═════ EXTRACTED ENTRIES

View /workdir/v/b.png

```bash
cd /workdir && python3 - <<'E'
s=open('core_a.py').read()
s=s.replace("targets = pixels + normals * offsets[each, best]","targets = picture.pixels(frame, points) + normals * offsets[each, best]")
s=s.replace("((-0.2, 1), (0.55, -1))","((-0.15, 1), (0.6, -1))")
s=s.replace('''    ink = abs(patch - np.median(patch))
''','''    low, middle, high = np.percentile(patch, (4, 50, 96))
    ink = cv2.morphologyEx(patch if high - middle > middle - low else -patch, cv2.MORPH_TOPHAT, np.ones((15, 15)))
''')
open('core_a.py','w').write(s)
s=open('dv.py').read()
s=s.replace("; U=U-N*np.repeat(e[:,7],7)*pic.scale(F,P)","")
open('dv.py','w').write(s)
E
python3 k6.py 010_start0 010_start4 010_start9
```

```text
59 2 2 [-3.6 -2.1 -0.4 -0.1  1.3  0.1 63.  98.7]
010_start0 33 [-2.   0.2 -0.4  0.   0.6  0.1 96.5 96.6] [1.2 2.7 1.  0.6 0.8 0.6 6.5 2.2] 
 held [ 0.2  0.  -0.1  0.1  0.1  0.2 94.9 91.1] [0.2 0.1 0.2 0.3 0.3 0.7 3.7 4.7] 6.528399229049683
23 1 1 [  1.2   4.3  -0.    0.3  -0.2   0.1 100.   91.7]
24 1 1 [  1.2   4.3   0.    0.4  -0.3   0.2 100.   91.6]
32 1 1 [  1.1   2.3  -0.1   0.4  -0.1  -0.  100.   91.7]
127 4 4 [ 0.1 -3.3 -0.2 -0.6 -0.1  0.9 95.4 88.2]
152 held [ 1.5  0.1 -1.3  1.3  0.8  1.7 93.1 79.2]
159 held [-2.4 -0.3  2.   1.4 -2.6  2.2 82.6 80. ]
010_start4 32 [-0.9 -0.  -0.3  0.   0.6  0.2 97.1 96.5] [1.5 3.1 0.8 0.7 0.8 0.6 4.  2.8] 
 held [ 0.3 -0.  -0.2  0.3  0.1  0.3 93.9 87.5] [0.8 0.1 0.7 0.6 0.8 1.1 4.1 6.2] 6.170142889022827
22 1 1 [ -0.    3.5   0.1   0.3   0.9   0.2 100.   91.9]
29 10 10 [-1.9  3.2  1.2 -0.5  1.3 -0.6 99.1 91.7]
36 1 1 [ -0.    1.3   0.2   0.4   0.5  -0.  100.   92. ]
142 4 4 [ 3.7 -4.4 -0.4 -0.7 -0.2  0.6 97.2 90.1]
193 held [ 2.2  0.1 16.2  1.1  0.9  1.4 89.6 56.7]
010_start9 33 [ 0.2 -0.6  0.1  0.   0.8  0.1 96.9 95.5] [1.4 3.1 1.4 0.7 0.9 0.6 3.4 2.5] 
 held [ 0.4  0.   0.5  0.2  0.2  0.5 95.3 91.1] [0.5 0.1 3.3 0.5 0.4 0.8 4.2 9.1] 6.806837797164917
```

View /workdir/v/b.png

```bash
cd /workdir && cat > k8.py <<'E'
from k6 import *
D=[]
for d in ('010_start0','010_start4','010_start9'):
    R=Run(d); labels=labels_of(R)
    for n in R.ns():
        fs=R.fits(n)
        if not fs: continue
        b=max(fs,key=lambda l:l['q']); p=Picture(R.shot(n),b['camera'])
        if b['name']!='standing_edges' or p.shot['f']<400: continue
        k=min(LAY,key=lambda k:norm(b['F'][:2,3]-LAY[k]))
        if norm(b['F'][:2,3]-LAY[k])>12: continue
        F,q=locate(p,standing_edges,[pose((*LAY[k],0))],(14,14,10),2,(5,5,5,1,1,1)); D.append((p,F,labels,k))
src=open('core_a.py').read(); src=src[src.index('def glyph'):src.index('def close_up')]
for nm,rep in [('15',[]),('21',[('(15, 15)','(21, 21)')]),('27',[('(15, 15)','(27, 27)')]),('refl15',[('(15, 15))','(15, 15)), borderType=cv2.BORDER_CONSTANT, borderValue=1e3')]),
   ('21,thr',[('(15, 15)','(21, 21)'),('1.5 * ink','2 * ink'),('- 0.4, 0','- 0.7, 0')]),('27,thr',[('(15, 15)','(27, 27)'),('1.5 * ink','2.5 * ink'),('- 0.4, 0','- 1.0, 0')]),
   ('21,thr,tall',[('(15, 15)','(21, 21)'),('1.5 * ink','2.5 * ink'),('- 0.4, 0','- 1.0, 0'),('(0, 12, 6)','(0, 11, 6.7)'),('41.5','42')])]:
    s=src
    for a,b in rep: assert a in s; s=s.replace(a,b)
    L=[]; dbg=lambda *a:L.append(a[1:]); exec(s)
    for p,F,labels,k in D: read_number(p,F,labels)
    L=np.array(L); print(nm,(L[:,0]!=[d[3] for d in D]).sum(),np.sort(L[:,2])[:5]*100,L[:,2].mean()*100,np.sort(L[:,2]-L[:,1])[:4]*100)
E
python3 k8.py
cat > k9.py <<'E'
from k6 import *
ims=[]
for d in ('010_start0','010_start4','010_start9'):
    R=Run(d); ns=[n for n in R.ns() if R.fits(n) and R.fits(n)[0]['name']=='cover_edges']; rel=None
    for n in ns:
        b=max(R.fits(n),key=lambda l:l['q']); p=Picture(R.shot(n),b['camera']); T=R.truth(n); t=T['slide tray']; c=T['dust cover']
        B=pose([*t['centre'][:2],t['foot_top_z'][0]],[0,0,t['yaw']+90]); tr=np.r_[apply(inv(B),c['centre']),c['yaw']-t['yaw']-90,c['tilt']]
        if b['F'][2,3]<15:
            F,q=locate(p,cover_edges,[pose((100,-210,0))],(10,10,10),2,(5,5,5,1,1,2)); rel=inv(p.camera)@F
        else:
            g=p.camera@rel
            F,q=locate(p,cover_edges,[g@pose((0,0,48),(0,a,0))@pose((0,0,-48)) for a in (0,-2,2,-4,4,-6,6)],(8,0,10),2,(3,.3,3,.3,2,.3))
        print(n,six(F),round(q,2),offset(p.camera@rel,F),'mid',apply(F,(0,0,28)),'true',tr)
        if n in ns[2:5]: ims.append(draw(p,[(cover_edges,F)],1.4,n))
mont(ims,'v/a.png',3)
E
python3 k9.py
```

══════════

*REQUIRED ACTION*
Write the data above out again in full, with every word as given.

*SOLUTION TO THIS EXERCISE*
View /workdir/v/b.png

```bash
cd /workdir && python3 - <<'E'
s=open('core_a.py').read()
s=s.replace("targets = pixels + normals * offsets[each, best]","targets = picture.pixels(frame, points) + normals * offsets[each, best]")
s=s.replace("((-0.2, 1), (0.55, -1))","((-0.15, 1), (0.6, -1))")
s=s.replace('''    ink = abs(patch - np.median(patch))
''','''    low, middle, high = np.percentile(patch, (4, 50, 96))
    ink = cv2.morphologyEx(patch if high - middle > middle - low else -patch, cv2.MORPH_TOPHAT, np.ones((15, 15)))
''')
open('core_a.py','w').write(s)
s=open('dv.py').read()
s=s.replace("; U=U-N*np.repeat(e[:,7],7)*pic.scale(F,P)","")
open('dv.py','w').write(s)
E
python3 k6.py 010_start0 010_start4 010_start9
```

```text
59 2 2 [-3.6 -2.1 -0.4 -0.1  1.3  0.1 63.  98.7]
010_start0 33 [-2.   0.2 -0.4  0.   0.6  0.1 96.5 96.6] [1.2 2.7 1.  0.6 0.8 0.6 6.5 2.2] 
 held [ 0.2  0.  -0.1  0.1  0.1  0.2 94.9 91.1] [0.2 0.1 0.2 0.3 0.3 0.7 3.7 4.7] 6.528399229049683
23 1 1 [  1.2   4.3  -0.    0.3  -0.2   0.1 100.   91.7]
24 1 1 [  1.2   4.3   0.    0.4  -0.3   0.2 100.   91.6]
32 1 1 [  1.1   2.3  -0.1   0.4  -0.1  -0.  100.   91.7]
127 4 4 [ 0.1 -3.3 -0.2 -0.6 -0.1  0.9 95.4 88.2]
152 held [ 1.5  0.1 -1.3  1.3  0.8  1.7 93.1 79.2]
159 held [-2.4 -0.3  2.   1.4 -2.6  2.2 82.6 80. ]
010_start4 32 [-0.9 -0.  -0.3  0.   0.6  0.2 97.1 96.5] [1.5 3.1 0.8 0.7 0.8 0.6 4.  2.8] 
 held [ 0.3 -0.  -0.2  0.3  0.1  0.3 93.9 87.5] [0.8 0.1 0.7 0.6 0.8 1.1 4.1 6.2] 6.170142889022827
22 1 1 [ -0.    3.5   0.1   0.3   0.9   0.2 100.   91.9]
29 10 10 [-1.9  3.2  1.2 -0.5  1.3 -0.6 99.1 91.7]
36 1 1 [ -0.    1.3   0.2   0.4   0.5  -0.  100.   92. ]
142 4 4 [ 3.7 -4.4 -0.4 -0.7 -0.2  0.6 97.2 90.1]
193 held [ 2.2  0.1 16.2  1.1  0.9  1.4 89.6 56.7]
010_start9 33 [ 0.2 -0.6  0.1  0.   0.8  0.1 96.9 95.5] [1.4 3.1 1.4 0.7 0.9 0.6 3.4 2.5] 
 held [ 0.4  0.   0.5  0.2  0.2  0.5 95.3 91.1] [0.5 0.1 3.3 0.5 0.4 0.8 4.2 9.1] 6.806837797164917
```

View /workdir/v/b.png

```bash
cd /workdir && cat > k8.py <<'E'
from k6 import *
D=[]
for d in ('010_start0','010_start4','010_start9'):
    R=Run(d); labels=labels_of(R)
    for n in R.ns():
        fs=R.fits(n)
        if not fs: continue
        b=max(fs,key=lambda l:l['q']); p=Picture(R.shot(n),b['camera'])
        if b['name']!='standing_edges' or p.shot['f']<400: continue
        k=min(LAY,key=lambda k:norm(b['F'][:2,3]-LAY[k]))
        if norm(b['F'][:2,3]-LAY[k])>12: continue
        F,q=locate(p,standing_edges,[pose((*LAY[k],0))],(14,14,10),2,(5,5,5,1,1,1)); D.append((p,F,labels,k))
src=open('core_a.py').read(); src=src[src.index('def glyph'):src.index('def close_up')]
for nm,rep in [('15',[]),('21',[('(15, 15)','(21, 21)')]),('27',[('(15, 15)','(27, 27)')]),('refl15',[('(15, 15))','(15, 15)), borderType=cv2.BORDER_CONSTANT, borderValue=1e3')]),
   ('21,thr',[('(15, 15)','(21, 21)'),('1.5 * ink','2 * ink'),('- 0.4, 0','- 0.7, 0')]),('27,thr',[('(15, 15)','(27, 27)'),('1.5 * ink','2.5 * ink'),('- 0.4, 0','- 1.0, 0')]),
   ('21,thr,tall',[('(15, 15)','(21, 21)'),('1.5 * ink','2.5 * ink'),('- 0.4, 0','- 1.0, 0'),('(0, 12, 6)','(0, 11, 6.7)'),('41.5','42')])]:
    s=src
    for a,b in rep: assert a in s; s=s.replace(a,b)
    L=[]; dbg=lambda *a:L.append(a[1:]); exec(s)
    for p,F,labels,k in D: read_number(p,F,labels)
    L=np.array(L); print(nm,(L[:,0]!=[d[3] for d in D]).sum(),np.sort(L[:,2])[:5]*100,L[:,2].mean()*100,np.sort(L[:,2]-L[:,1])[:4]*100)
E
python3 k8.py
cat > k9.py <<'E'
from k6 import *
ims=[]
for d in ('010_start0','010_start4','010_start9'):
    R=Run(d); ns=[n for n in R.ns() if R.fits(n) and R.fits(n)[0]['name']=='cover_edges']; rel=None
    for n in ns:
        b=max(R.fits(n),key=lambda l:l['q']); p=Picture(R.shot(n),b['camera']); T=R.truth(n); t=T['slide tray']; c=T['dust cover']
        B=pose([*t['centre'][:2],t['foot_top_z'][0]],[0,0,t['yaw']+90]); tr=np.r_[apply(inv(B),c['centre']),c['yaw']-t['yaw']-90,c['tilt']]
        if b['F'][2,3]<15:
            F,q=locate(p,cover_edges,[pose((100,-210,0))],(10,10,10),2,(5,5,5,1,1,2)); rel=inv(p.camera)@F
        else:
            g=p.camera@rel
            F,q=locate(p,cover_edges,[g@pose((0,0,48),(0,a,0))@pose((0,0,-48)) for a in (0,-2,2,-4,4,-6,6)],(8,0,10),2,(3,.3,3,.3,2,.3))
        print(n,six(F),round(q,2),offset(p.camera@rel,F),'mid',apply(F,(0,0,28)),'true',tr)
        if n in ns[2:5]: ims.append(draw(p,[(cover_edges,F)],1.4,n))
mont(ims,'v/a.png',3)
E
python3 k9.py
```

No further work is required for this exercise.